Many small business owners have greeted the mortgage-induced credit crunch with understandable worry. Obtaining the financing they need to grow is increasingly difficult, and even when they do obtain credit, it is often at high interest rates that increase the cost of doing business.

Then there are the small business owners who had the foresight to purchase a whole life insurance policy, the cash value of which they can tap when the credit spigot runs dry. They’re not wringing their hands. Instead, they’re riding out the storm or, better yet, seizing new opportunity — without having to involve bankers and credit scores.

Whole life insurance is an attractive, if sometimes overlooked, solution, particularly for small or young businesses. Although the prospect of borrowing from a bank and repaying over an extended period of time can be attractive, doing so requires the business to generate sufficient cash flow to make the required payments.
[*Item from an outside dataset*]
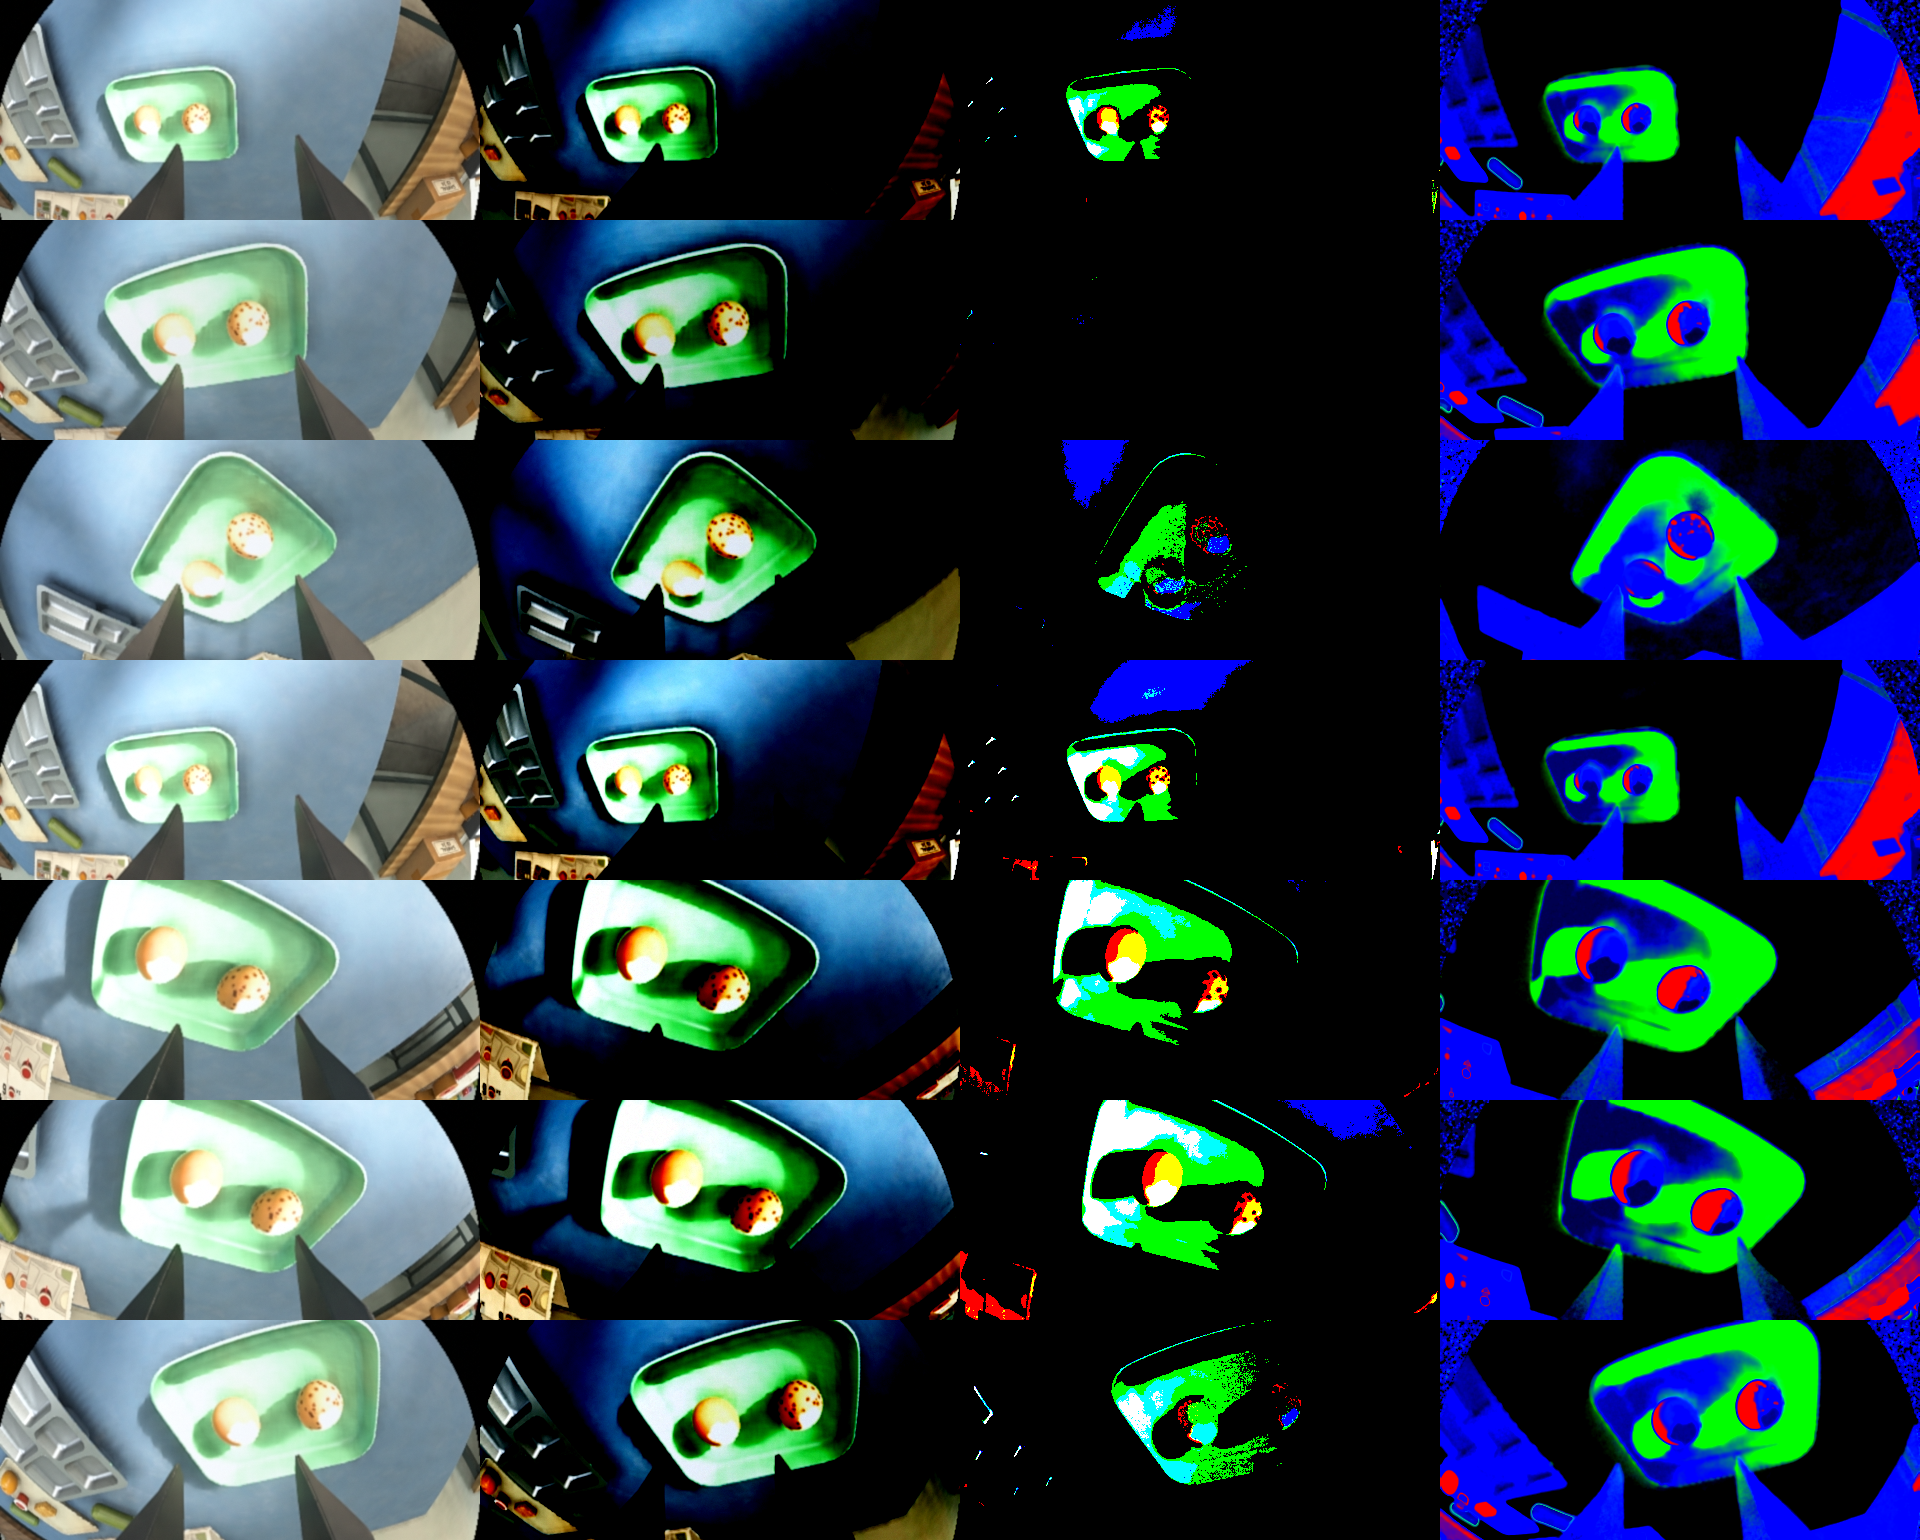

Moreover, the company’s ability to generate income may depend a great deal upon the efforts of a key owner, and his or her death, disability or retirement might devastate the business. If that is the case, the creditworthiness of the business and the other owners may be impaired. The interest on a loan might be excessive, or the business may be unable to obtain a loan at all.

Whole life insurance, on the other hand, enables business owners to kill two — or more — birds with one stone, solving capitalization and liquidity issues while addressing continuity and succession challenges. In fact, whole life insurance policies can help small businesses address a number of issues, such as:

  • Funding buy-sell agreements;
  • Providing cash for down payments or loan interest on other debts;
  • Paying pre-retirement survivor benefits to families of key employees and/or officers;
  • Supplementing cash flow during lean times;
  • Funding a replacement when a key employee leaves, becomes disabled, or retires;
  • Supporting supplemental retirement benefits for key employees.

A high early cash value contract can be particularly beneficial because significant cash values are available in the early policy years. This approach can quickly create a resource companies can leverage as needs arise.

As always, choosing the right carrier — such as a mutual company with strong to excellent ratings, whose structure makes it ideally suited for permanent, dependable solutions — enables the agent to sell with and the business owner to buy with assurance.

As the credit crisis continues and potentially worsens, many small business owners will look to their financial professionals for guidance on how to weather both these and future tough times. A smart financial professional will add whole life insurance to his or her collection of potential recommendations, knowing that, in the right situation, it can be a solution that enables companies to address urgent needs and take advantage of new opportunities.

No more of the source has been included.